Y cuando Burroughs advirtió que El almuerzo desnudo se “convertía en una saga de la inocencia perdida”, fue sólo su propia pérdida la que lloró. Todos tenemos puntos débiles, sin duda, e incluso los cultivamos cuando necesitamos tamizar nuestros apetitos con una pantalla de decencia. Sin embargo, Burroughs proclamó para sí mismo una claridad experta a la vez que se burlaba de semejantes afirmaciones. Definió el “almuerzo desnudo” de su obra más celebrada como “un momento congelado en el que todos ven qué hay en el otro extremo del tenedor”, pero fue miope en cuanto a las verdaderas razones y resultados de su propia destrucción. No veía ningún obstáculo para que las amapolas no se sembraran fácilmente en los Estados Unidos, “a lo largo y ancho de las Montañas Rocallosas, digamos, de mayo a septiembre”.

Eso habría sido maravilloso, pero “como el opio se recolecta en pequeñas cantidades y a mano, y los resultados que rinde cada trabajador apenas se miden en onzas, esta labor debe ser barata a la vez que debe ejecutarse con cuidado. Los recolectores turcos de principios del siglo veinte ganaban entre treinta y cincuenta centavos por un día de catorce horas de trabajo” (La fuerza de la costumbre), que es la cantidad aproximada que Burroughs le pagaba a sus jóvenes acompañantes. En la tierra de la libertad esta tarifa habría resultado inaceptable. El suyo era un almuerzo desnudo en el que jamás se fijó en los meseros, no digamos ya en los cargadores de la cocina, que se necesitaban para servirlo, como Chardin notó sobre los recolectores de opio en la Persia del siglo diecisiete: “son como muertos extraídos de sus tumbas, lívidos, enjutos y temblorosos como si tuvieran parálisis.”

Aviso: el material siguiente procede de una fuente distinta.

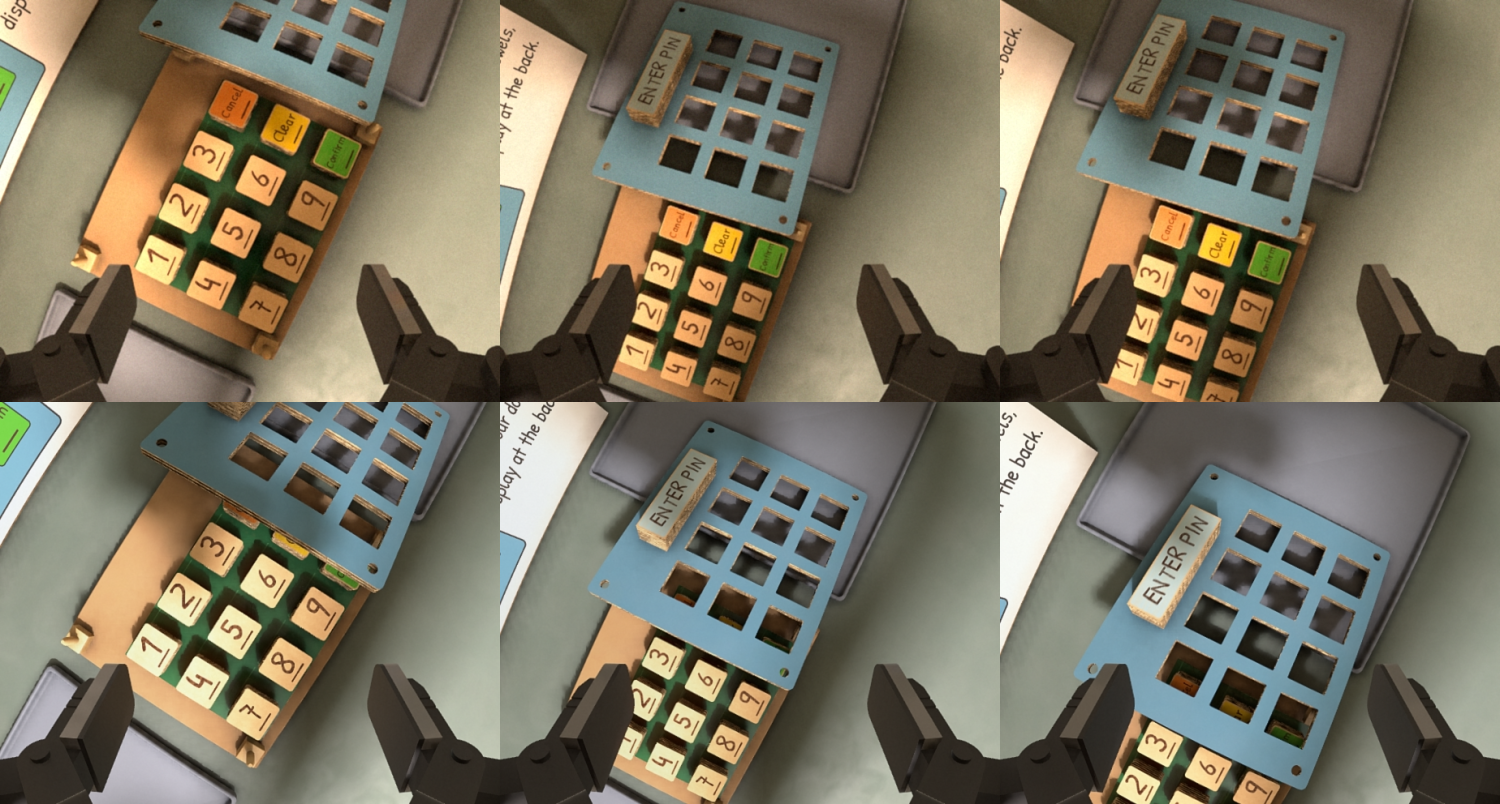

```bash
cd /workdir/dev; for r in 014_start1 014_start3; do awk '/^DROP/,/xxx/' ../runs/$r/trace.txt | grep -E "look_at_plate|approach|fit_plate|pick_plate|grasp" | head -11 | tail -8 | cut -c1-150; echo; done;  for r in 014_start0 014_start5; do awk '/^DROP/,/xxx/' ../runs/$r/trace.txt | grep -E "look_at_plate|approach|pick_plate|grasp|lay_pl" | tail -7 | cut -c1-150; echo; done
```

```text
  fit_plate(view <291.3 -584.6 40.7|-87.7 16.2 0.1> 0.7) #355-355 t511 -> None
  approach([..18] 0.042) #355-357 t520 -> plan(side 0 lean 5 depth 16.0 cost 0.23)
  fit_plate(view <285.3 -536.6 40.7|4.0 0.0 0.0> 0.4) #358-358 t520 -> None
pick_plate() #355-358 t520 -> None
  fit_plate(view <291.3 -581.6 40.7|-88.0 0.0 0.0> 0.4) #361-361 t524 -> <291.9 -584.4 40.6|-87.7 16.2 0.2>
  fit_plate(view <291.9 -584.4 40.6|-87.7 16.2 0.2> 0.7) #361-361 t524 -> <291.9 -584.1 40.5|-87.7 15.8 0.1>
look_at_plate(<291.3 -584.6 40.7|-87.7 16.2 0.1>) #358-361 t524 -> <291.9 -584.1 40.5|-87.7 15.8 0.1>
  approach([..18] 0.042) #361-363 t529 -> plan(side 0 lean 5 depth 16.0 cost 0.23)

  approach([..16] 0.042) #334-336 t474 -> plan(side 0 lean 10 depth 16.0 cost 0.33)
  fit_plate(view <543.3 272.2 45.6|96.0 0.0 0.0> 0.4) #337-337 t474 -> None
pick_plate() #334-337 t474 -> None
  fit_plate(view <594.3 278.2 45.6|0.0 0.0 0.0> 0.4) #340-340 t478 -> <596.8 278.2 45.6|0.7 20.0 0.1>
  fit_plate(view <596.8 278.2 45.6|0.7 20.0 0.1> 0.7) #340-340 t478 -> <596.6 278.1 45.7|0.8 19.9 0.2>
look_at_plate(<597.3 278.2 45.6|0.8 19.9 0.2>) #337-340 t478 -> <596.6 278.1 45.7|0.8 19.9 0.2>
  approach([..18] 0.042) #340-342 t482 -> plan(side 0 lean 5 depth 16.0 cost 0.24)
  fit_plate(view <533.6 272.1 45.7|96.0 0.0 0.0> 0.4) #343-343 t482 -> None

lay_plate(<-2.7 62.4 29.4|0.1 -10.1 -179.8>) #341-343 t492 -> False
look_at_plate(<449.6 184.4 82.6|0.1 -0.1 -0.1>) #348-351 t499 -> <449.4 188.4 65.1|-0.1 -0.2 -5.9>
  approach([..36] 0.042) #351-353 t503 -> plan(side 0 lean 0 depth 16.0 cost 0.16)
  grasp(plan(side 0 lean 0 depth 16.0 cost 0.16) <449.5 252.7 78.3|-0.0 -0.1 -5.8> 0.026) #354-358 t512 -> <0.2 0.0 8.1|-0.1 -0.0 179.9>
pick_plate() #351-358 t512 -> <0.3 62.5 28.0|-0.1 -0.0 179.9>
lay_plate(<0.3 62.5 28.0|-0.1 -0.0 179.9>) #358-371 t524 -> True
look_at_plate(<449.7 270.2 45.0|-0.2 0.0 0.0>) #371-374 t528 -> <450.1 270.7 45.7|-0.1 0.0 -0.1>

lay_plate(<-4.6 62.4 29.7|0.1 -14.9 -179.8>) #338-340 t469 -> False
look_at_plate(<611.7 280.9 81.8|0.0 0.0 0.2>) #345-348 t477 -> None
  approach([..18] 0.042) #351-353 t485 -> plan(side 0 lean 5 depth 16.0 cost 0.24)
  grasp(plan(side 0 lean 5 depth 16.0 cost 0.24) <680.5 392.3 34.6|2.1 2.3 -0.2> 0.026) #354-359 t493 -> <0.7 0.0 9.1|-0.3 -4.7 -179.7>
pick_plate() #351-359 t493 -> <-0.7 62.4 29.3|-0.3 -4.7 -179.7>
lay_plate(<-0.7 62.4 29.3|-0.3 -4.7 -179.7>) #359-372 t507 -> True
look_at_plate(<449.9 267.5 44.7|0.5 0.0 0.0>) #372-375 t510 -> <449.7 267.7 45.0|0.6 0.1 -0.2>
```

Estos sufrientes no pudieron haber captado la mirada errante de Burroughs, porque su entusiasmo por lo médico no se extendía al tratamiento de los afectados: “los enfermos me desquician”. Viajaba no por la aventura o por curiosidad, sino de acuerdo a las leyes de la oferta y la demanda, conforme lo guiaran sus antojos. La atracción del subdesarrollo consistía en que le permitía regresar al hogar de su pasado, una y otra vez. En La máquina blanda observó de camino a México: “
Entre más al Sur nos dirigíamos más fácil era anotarse un tanto, como si hubiéramos llevado los años veinte con nosotros.” Adondequiera que iba, llevaba a los Estados Unidos con él, aunque rechazaba a su país con desdén llamándolo “viejo y sucio y maligno antes de los colonos, antes de los indios”, porque él era un bohemio en remisión, sensibilizado a los tipos de cambio, que se regocijaba cuando veía al dólar “elevarse como un ave hermosa”. Su amigo Alan Ansen lo llamó una “personalidad completamente anónima”, pero se requiere de más que un ingreso autónomo para asegurar la independencia de pensamiento, por no mencionar la condición más deseable que es la independencia reconocida.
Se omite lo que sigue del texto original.